Northern Ireland

Ballymurphy inquest: Witness denies making up evidence

Ten people were killed in the shootings
Image caption Ten people were killed in the shootings

A civilian witness has denied making up evidence about how two men were shot dead in Ballymurphy in 1971.

He also denied trying to malign the memory of those who died.

Witness C3, who lived in the mainly protestant Springmartin area at the time, was resuming his evidence from last May, at the Ballymurphy Inquest.

The witness, who was 16 yeas old at the time, says he watched what happened while lying in grass above waste ground where two victims died.

Father Hugh Mullan and Frank Quinn were shot on waste ground beside Springfield Park that day, some distance below where C3 says he was lying.

C3 gave his evidence by video link from another room in the same building at the inquest at Laganside Courts in Belfast.

He told the inquest last May he saw eight civilians armed with rifles run across the waste ground, where the two victims were later shot and killed.

He stated that the last of the eight armed men was shot and fell.

He had also said that he had seen Father Hugh Mullan run to the man's aid and lift a rifle shortly before he too was shot.

Image copyright Colm Lenaghan/ Pacemaker Press
Image caption Families of those killed in the Ballymurphy massacre

A barrister for the Mullan and Quinn families said his account was untruthful and explained that no other witness, civilian or military, mentioned the eight armed men running in single file.

She described that evidence as a "bizarre account".

The first man to be shot is widely understood to have been Bobby Clarke, who survived.

He had been rescuing children from the area at the time.

There has never been any suggestion or evidence that Mr Clarke was armed.

C3 said all he could do was explain what he remembered.

'Can't get everything exactly right'

He denied that he was attempting to justify people being shot, or that he was giving his testimony "to malign the deceased and wounded".

"I can't get everything exactly right" C3 told the court. "I'm trying my best here.
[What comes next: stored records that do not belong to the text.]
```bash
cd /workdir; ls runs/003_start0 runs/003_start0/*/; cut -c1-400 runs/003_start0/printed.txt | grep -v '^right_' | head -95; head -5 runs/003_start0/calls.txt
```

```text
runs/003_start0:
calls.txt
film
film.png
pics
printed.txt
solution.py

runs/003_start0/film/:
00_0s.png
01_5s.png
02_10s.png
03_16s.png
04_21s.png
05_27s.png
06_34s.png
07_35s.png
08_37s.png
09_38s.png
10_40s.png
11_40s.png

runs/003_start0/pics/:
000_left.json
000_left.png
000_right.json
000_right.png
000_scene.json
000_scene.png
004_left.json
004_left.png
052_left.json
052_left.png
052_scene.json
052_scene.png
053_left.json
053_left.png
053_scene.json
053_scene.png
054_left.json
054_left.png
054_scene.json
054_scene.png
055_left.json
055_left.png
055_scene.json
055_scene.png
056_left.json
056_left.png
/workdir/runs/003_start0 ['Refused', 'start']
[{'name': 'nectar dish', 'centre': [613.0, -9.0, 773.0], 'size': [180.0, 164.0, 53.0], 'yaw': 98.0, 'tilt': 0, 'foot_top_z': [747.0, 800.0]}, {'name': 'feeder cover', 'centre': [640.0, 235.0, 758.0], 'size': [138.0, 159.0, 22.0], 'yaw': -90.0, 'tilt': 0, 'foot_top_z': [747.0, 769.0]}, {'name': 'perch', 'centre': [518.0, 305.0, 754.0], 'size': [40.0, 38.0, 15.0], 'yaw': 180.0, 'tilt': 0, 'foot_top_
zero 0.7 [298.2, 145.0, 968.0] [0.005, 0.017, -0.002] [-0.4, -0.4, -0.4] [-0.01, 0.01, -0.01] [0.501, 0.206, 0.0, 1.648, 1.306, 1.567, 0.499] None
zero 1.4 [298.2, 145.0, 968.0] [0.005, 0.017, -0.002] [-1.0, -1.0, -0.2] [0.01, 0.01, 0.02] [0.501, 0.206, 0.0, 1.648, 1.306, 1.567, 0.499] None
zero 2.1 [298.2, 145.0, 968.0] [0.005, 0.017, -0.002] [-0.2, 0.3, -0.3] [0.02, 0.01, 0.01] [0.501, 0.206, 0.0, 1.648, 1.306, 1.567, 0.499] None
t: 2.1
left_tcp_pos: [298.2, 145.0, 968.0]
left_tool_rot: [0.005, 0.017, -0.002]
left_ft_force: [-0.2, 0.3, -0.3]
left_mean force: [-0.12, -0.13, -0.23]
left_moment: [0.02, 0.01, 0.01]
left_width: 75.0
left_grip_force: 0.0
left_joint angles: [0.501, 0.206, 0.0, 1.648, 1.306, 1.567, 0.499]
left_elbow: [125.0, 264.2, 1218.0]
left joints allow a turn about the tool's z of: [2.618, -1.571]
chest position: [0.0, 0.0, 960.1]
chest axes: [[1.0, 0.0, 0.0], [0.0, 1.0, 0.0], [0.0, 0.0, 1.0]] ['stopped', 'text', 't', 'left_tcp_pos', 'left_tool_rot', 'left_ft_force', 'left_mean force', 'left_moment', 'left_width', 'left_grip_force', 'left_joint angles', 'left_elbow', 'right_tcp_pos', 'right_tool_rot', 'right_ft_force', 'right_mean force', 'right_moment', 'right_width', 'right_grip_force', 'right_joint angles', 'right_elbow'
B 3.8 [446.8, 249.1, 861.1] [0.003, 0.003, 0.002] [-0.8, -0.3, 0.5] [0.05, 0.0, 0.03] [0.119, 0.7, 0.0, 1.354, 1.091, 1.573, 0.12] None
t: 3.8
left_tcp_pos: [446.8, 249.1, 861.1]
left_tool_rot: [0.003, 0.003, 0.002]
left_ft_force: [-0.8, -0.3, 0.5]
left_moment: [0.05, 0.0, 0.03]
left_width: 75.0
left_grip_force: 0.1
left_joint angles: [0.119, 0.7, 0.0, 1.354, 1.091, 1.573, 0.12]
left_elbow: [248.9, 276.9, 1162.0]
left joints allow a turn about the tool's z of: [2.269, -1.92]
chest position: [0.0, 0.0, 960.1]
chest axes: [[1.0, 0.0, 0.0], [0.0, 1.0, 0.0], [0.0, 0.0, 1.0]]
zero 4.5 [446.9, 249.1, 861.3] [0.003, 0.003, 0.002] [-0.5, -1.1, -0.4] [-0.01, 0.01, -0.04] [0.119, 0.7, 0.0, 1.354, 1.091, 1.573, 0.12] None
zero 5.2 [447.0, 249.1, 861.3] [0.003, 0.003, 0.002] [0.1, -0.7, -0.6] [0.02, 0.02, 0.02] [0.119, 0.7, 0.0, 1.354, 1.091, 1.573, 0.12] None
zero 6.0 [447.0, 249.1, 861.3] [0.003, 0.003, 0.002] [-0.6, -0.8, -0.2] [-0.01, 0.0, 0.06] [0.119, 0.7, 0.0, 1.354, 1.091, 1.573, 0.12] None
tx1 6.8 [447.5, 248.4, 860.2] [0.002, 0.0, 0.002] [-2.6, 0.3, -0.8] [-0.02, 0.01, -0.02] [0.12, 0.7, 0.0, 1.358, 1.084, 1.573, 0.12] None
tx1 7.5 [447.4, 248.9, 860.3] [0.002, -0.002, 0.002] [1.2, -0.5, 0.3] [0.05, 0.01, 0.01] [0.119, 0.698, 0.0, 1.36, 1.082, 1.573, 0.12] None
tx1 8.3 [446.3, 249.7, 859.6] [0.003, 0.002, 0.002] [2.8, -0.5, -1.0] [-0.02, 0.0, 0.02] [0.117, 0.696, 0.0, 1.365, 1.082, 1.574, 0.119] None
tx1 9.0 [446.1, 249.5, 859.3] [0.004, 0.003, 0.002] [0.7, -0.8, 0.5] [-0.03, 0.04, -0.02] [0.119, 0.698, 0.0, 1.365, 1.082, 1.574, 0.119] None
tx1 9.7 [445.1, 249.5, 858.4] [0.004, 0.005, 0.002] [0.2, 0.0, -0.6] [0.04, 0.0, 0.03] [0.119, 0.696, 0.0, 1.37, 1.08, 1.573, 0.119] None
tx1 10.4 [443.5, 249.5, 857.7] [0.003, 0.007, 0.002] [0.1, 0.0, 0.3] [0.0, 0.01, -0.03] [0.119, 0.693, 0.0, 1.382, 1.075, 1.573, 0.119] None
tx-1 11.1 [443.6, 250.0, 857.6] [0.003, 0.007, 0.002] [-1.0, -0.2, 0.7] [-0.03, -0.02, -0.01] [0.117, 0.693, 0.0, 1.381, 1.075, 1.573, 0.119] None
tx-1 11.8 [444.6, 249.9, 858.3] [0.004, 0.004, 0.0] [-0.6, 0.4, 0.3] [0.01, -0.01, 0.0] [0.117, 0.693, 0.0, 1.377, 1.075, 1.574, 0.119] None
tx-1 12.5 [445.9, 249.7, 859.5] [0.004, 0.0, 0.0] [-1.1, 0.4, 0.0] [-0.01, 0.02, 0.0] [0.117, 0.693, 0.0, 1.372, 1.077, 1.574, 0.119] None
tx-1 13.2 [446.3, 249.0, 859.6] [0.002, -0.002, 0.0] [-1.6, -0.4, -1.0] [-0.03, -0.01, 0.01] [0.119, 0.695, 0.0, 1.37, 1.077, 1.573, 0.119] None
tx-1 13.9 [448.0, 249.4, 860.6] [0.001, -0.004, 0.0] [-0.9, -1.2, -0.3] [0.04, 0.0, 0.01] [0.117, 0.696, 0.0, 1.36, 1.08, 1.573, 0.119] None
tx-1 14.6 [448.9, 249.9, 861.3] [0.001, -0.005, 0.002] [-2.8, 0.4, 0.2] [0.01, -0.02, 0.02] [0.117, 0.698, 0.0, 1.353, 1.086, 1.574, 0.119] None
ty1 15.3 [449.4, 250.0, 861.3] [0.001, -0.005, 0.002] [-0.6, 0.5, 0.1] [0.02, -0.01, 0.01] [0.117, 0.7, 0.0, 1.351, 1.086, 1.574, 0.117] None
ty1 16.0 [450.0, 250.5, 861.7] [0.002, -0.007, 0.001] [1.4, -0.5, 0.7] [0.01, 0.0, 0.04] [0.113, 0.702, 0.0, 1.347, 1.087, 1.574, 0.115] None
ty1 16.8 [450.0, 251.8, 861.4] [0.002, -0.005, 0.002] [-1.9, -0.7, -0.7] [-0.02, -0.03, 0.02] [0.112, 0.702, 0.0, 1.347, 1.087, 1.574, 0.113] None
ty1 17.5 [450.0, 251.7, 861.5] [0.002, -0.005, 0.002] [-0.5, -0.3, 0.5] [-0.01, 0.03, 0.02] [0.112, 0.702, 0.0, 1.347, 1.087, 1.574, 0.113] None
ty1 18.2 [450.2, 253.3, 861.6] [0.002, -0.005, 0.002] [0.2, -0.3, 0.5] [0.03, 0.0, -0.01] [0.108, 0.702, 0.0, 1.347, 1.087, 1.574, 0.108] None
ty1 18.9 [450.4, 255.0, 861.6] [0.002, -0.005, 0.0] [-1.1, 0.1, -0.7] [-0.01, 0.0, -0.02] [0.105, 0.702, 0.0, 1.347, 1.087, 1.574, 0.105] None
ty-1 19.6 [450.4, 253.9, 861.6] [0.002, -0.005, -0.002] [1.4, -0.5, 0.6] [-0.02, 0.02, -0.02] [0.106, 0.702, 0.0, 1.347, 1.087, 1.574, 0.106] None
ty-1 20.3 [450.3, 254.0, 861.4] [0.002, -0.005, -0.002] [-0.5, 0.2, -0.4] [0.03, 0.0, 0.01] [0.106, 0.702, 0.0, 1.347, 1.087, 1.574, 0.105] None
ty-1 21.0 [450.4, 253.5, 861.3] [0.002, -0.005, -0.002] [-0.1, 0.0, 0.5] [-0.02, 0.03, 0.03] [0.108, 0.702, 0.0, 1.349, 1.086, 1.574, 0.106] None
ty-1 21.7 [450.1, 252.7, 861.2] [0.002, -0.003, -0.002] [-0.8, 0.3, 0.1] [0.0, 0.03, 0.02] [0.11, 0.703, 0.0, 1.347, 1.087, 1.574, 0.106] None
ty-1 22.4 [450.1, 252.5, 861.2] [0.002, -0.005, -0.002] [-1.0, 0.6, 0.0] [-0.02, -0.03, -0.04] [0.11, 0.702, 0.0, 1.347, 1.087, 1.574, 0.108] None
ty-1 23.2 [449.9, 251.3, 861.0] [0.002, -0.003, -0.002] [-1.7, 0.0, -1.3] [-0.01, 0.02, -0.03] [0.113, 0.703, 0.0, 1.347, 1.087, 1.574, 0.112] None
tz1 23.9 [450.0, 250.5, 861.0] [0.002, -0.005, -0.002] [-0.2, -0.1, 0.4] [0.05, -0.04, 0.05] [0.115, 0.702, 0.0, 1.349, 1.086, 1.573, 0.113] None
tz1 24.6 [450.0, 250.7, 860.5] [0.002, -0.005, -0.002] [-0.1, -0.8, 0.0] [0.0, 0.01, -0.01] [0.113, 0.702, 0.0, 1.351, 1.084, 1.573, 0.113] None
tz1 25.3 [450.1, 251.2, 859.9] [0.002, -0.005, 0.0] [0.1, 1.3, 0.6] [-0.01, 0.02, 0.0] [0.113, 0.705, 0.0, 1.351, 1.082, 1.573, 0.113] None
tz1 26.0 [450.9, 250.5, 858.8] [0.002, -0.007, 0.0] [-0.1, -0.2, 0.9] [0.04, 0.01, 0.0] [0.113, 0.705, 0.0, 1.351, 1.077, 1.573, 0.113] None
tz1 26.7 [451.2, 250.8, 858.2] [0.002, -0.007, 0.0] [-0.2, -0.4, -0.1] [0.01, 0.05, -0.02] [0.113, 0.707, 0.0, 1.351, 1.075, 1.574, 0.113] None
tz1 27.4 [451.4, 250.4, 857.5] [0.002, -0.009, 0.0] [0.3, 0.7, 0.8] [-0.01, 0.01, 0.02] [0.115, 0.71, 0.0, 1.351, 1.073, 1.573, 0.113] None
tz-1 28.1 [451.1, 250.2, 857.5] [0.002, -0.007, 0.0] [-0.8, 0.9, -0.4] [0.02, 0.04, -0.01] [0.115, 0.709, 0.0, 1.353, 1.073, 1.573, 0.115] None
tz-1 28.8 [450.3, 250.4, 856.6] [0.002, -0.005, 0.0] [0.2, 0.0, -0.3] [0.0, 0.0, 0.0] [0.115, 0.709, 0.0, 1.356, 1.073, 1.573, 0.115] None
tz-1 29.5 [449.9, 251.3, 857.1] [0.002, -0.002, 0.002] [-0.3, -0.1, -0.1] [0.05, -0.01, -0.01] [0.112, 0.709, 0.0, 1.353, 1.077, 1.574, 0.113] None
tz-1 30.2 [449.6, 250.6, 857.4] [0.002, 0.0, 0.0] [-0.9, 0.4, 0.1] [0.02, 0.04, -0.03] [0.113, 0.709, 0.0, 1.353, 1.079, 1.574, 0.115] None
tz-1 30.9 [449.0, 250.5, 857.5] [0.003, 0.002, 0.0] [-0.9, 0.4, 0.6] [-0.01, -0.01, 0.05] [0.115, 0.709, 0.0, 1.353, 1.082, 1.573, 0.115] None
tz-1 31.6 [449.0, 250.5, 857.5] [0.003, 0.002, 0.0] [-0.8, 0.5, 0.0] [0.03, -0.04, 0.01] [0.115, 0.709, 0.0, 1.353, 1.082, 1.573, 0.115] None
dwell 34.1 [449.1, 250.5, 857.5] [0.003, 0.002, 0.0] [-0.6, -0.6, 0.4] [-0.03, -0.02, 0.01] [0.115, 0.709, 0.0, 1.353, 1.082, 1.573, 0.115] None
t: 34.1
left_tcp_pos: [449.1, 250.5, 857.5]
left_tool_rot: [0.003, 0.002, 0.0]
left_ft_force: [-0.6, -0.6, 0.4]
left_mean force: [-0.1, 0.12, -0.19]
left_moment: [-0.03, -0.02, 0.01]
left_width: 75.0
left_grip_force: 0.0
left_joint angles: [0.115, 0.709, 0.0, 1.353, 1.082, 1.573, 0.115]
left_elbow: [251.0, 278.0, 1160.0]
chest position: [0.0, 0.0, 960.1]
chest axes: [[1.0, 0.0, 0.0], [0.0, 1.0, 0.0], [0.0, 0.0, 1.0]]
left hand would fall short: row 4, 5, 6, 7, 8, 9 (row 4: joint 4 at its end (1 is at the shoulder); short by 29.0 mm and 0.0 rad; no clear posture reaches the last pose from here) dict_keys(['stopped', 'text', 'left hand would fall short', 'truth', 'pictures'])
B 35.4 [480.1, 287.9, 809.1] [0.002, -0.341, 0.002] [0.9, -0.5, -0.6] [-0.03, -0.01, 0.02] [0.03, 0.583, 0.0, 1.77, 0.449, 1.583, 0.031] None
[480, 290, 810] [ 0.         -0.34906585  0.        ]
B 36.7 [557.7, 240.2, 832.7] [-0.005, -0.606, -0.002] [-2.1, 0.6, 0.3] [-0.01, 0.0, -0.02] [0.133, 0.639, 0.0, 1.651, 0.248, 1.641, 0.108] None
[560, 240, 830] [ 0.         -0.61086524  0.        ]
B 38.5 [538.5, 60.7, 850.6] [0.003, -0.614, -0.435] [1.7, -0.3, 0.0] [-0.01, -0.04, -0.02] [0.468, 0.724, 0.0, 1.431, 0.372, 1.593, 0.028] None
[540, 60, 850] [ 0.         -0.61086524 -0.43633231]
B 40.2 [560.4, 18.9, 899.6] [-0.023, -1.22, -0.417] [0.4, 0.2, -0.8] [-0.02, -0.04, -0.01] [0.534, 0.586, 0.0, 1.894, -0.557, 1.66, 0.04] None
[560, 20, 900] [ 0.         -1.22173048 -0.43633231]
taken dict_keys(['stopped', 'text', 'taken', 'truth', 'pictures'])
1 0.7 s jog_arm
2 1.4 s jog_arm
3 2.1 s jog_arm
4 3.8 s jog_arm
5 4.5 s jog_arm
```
I'm trying to give you what I remember."

He was also asked why gave the court a clear account of Father Mullan wearing clerical robes when he was shot, although there is clear evidence that he was not wearing robes.

C3 again denied making up evidence and trying to malign Father Mullan's memory.

He agreed that he had seen two masked gunmen whom he took to be Protestant, in the Springmartin area, but did not see them open fire.

He also thought that gunmen were firing from flats in the area into the Moyard area, which was predominantly Catholic.

'Great restraint'

Later on Monday, soldier M506 returned to the witness box after an absence of four months.

He denied having fired his weapon from the roof of Vere Foster school when civilians were shot and fatally wounded.

He also denied deliberately trying to distance himself from the shooting of unarmed civilians.

It was explained that a previous witness, M138 had stated that M506 had fired his weapon, but M506 said his former colleague was wrong.

M506 told the court last May that he believed paratroopers had shown "great restraint" during a day of rioting, and had only opened fire because someone was firing at them.

Image caption The 1971 shootings took place during the introduction of internment without trial

Accused of being less than truthful with his evidence, M506 said he hadn't fired his weapon, and could well have saved lives due to his actions.

He insisted that in Northern Ireland he had only ever fired his weapon on the firing range.

"I should be commended for the lives I saved, and I took none" he said, during a heated exchange with a barrister for the Mullan and Quinn families.

As M506 began his evidence, the families of the victims lefts their usual seats in the jury box whey they would normally have been permitted to see him.

It's understood they did this in protest at the manner in which the court permitted him to be screened.